Just check out this poster, which you can buy here.



For the full STAR TREK Top 13 Episode Countdown INDEX — updated daily with new entries and other features — click here.

Now, bring on those comments — either here or in whichever social-media thread you found this. We want to hear your thoughts!

Here’s J.K.



Kor, Son of Rynar, Dahar Master, Descendant of the Klingon Imperial Family and a lesson in contradiction: Self­grandizing until he disarms you with his humility, warm and charming, though we hear tales of his cold and whimsical elitism. More than this, he is the quintessential Klingon during a time when Klingons were nothing more than a pale Cold War analogy.

We would not see anything like him again until Commander Kruge appeared in 1984. Kor is a romantic, fearless in his pursuits and vice, and through it all likes to laugh.
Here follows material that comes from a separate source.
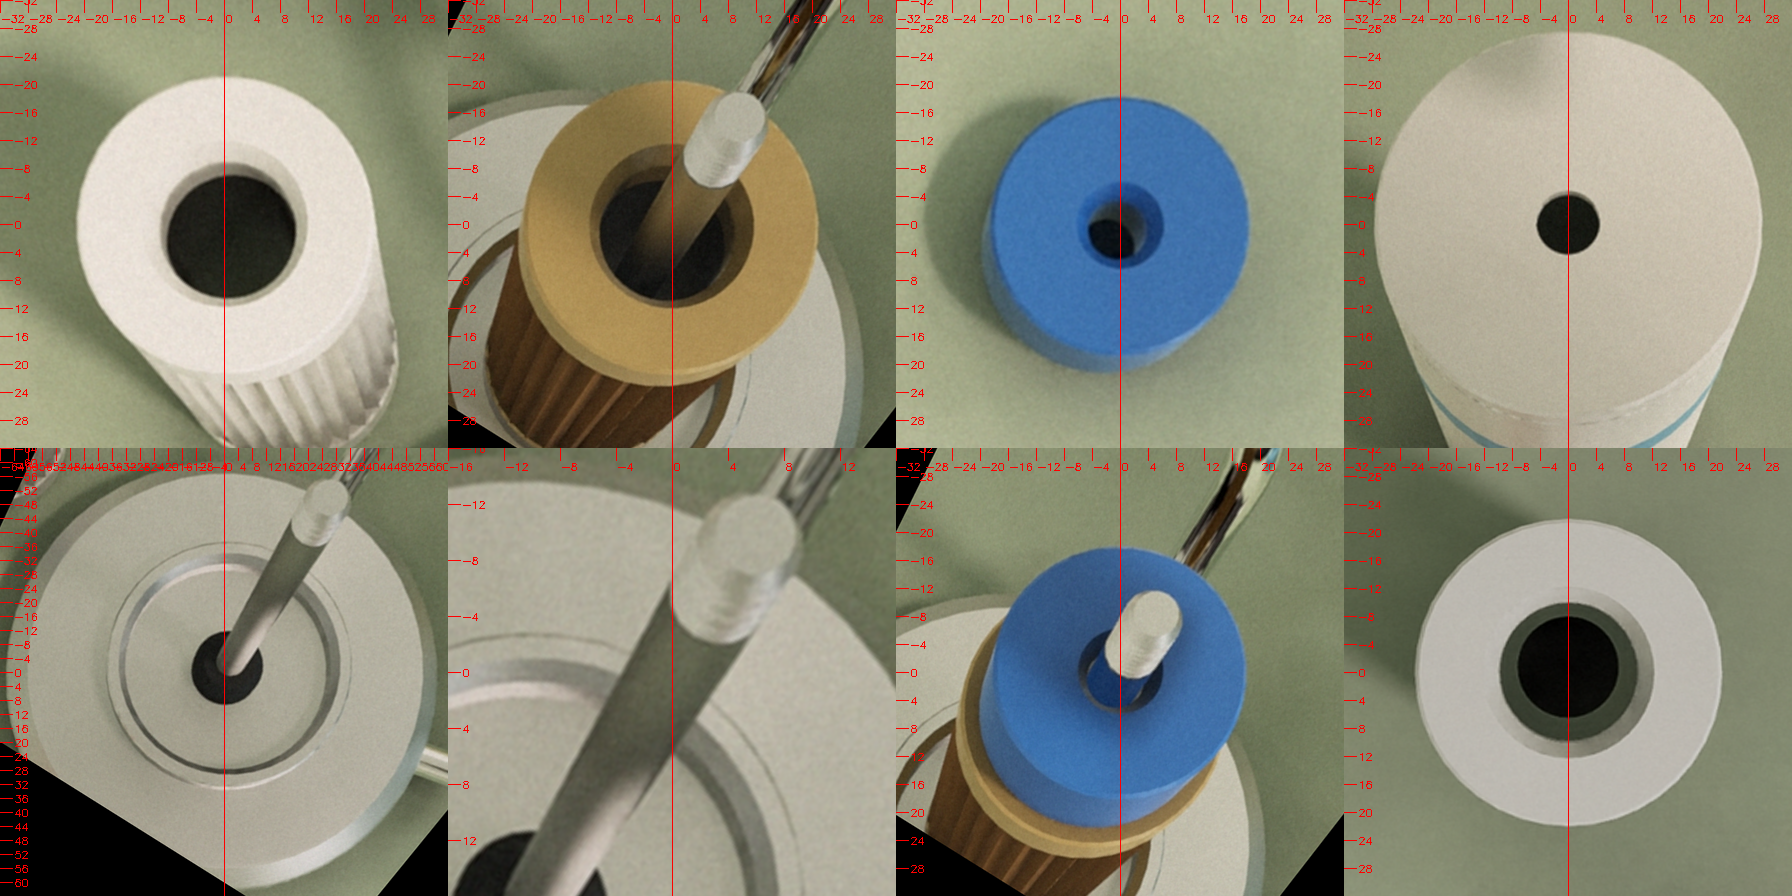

In his debut episode (“Errand of Mercy”) we meet a Klingon who respects his enemy. Kor meets Kirk with admiration instead of hatred, malevolence or anger. He sees this Starfleet captain as a kindred spirit and greets him with, “Well, have we a ram among the sheep?”


When he’s forced to execute him, he even shows regret by saying, “Always it’s the brave ones who die.” He’s a lustful antagonist who craves battle over killing. The greater his enemy, the more glorious the victory and deaths are just an inevitable result.

We see this continue in his appearances on Deep Space Nine, specifically in Season 4’s, “Sword of Kahless” episode. In the opening scene, Kor tells a story to a roomful of enthralled listeners. He is clearly exaggerating, but it’s a great example of what Kor finds important.

The story is poetic and his aggrandizement is less about ego and more about sharing the passion he feels with the room. He even concedes at one point, “Who gets the credit is not important, what matters is in the end, the mountainside was covered with dead.” Kor romanticizes battle with a contagious fervor and in the end, having almost outlived his usefulness, he dies like he always wanted — as a warrior (DS9: “Once More Unto the Breach.”)


Kor is a proper Klingon and Klingons hold very little back. There are too many examples of Kor’s bold appetites to list them all. In fact, it seems that if Kor doesn’t have a weapon in his hand, he has a drink in it. We hardly get halfway through his first episode before we see him drinking with his enemy. We see it again near the end of the episode when he offers Kirk a drink for a second time: “We can toast the victory of the Klingon fleet.”

His desires aren’t just limited to the bloodwine either. In Deep Space Nine’s “Blood Oath,” we see him with two women on his lap, struggling to reach his drink with both hands occupied. He delivers what I consider my favorite Kor quote: “I need another arm! Or am I doomed to choose between perfection and the palate?”


Kor can disarm you with his humor even faster than with a bat’leth. It reflects a thoughtful perception of self as well as a kindess and humility that seems in direct conflict with his natural braggadocio.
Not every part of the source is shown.